Wednesday, May 28, 2008

'Content just isn't enough ...'

Pat Dougherty shared this long and informative discussion of where online journalism is headed. I'd recommend that everybody interested in where we need to be take a look and think about the issues raised here.

The piece is a Q&A with John Byrne, a top magazine writer and author who recently made the move to the digital world as editor of businessweek.com. His basic point: we need to move way beyond print's traditional focus on content and instead learn how to focus on the audience. We need to think differnet.

Here are a couple of tastes, and there's lots more at the link above:

Content just isn’t enough and readers prefer to get their news online from multiple sources. So content isn’t your King on the chess board. It’s probably not even your Queen. That’s hard for a lot of journalists or editors to fully understand. Some think those changes diminish what they do and what they’ve dedicated their working lives to do well. That’s an emotional reaction to the profound changes in our business. In fact, those changes make journalism a far more creative craft than it has ever been and a far more exciting place to be. In this world, context becomes King, not content. The environment you create to enhance and extend your core journalism by harnessing the intelligence and participation of your readers is what counts. As Jeffrey Rayport, a former Harvard B-school prof and a friend of mine, puts it: “Content and brand are table stakes today. The main game is to engage users directly in authentic, compelling, loyalty-inducing site contexts.”

Let me put it a different way. By and large, journalists and editors are product-centric. They think this business is still all about stories as products. They pour a lot of energy and intelligence in those stories to get them to be as good as possible. But truth is, they rarely think of the reader in shaping those stories. We need to move from a product-centric view of the world to an audience-centric mindset. That takes me back to all our reader engagement initiatives. Mike Shatzkin, the head of a consulting firm called Idea Logical, says it best: “In the future,” he says, “you will not monetize ‘content;’ you will use content as a tool to monetize ‘community.’”
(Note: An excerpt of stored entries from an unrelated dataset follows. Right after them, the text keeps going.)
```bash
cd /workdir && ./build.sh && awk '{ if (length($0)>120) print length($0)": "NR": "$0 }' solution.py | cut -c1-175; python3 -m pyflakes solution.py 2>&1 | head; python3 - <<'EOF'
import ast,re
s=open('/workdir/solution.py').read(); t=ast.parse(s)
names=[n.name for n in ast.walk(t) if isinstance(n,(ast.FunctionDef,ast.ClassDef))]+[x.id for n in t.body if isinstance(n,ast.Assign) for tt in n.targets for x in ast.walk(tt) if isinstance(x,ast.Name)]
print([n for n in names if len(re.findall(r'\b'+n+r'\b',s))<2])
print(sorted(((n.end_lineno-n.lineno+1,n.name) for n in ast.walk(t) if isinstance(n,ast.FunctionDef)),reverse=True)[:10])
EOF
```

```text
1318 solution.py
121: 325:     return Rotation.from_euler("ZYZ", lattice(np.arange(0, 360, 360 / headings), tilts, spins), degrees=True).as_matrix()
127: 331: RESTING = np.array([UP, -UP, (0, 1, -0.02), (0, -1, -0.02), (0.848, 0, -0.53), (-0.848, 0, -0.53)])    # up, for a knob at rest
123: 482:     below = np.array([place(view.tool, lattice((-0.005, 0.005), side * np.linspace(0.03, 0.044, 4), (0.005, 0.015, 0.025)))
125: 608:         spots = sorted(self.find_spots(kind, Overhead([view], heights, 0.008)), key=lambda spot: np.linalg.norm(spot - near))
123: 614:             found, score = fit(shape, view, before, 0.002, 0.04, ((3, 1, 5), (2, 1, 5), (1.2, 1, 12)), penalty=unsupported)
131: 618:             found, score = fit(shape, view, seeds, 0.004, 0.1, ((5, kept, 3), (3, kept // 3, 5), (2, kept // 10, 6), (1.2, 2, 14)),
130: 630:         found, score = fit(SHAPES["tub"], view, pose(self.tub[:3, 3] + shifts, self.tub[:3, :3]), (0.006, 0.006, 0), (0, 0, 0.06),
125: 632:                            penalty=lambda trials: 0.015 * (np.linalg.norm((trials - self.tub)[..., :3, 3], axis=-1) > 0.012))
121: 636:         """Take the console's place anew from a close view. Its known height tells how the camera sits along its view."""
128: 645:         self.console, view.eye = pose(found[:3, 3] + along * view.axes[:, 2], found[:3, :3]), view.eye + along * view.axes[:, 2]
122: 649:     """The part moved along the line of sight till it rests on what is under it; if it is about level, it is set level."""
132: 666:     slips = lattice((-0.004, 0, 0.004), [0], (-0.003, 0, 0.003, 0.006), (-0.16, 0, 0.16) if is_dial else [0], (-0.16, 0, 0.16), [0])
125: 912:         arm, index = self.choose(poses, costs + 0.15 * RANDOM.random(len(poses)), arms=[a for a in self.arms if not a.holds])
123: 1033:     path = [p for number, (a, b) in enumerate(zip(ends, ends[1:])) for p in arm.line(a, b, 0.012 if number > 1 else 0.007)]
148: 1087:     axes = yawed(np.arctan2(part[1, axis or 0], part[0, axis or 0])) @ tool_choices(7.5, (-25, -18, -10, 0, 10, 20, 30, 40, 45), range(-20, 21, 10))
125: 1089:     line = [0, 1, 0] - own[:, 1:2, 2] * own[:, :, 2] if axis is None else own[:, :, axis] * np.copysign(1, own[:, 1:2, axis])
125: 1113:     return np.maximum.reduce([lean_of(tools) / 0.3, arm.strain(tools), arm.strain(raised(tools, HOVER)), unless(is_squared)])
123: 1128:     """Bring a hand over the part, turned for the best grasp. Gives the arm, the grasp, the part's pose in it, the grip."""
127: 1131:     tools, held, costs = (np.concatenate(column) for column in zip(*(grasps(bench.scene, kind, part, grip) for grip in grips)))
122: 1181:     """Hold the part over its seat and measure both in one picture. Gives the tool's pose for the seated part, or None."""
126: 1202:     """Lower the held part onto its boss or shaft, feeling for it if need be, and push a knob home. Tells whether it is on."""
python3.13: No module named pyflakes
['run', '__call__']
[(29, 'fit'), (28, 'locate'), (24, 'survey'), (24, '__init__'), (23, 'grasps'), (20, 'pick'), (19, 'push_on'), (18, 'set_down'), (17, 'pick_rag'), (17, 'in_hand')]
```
If you're not trying new ways to engage your audience and co-create your products with them all the time, you're missing the point. Tools are important, but ideas and willingness are far more essential.

As far as I’m concerned, you can’t create meaningful reader engagement by simply putting an off-the-shelf piece of technology on your site. It’s about people, not technology. So if you’re not really committed to this, it won’t happen—it’s a real mindset change that requires a lot of handcrafting. Software isn’t going to have a conversation with your readers, and software isn’t going to accept story ideas and report and write them. That’s the job of editors and writers who need to fully embrace their audience. The collaboration that results from this embrace will really change the game.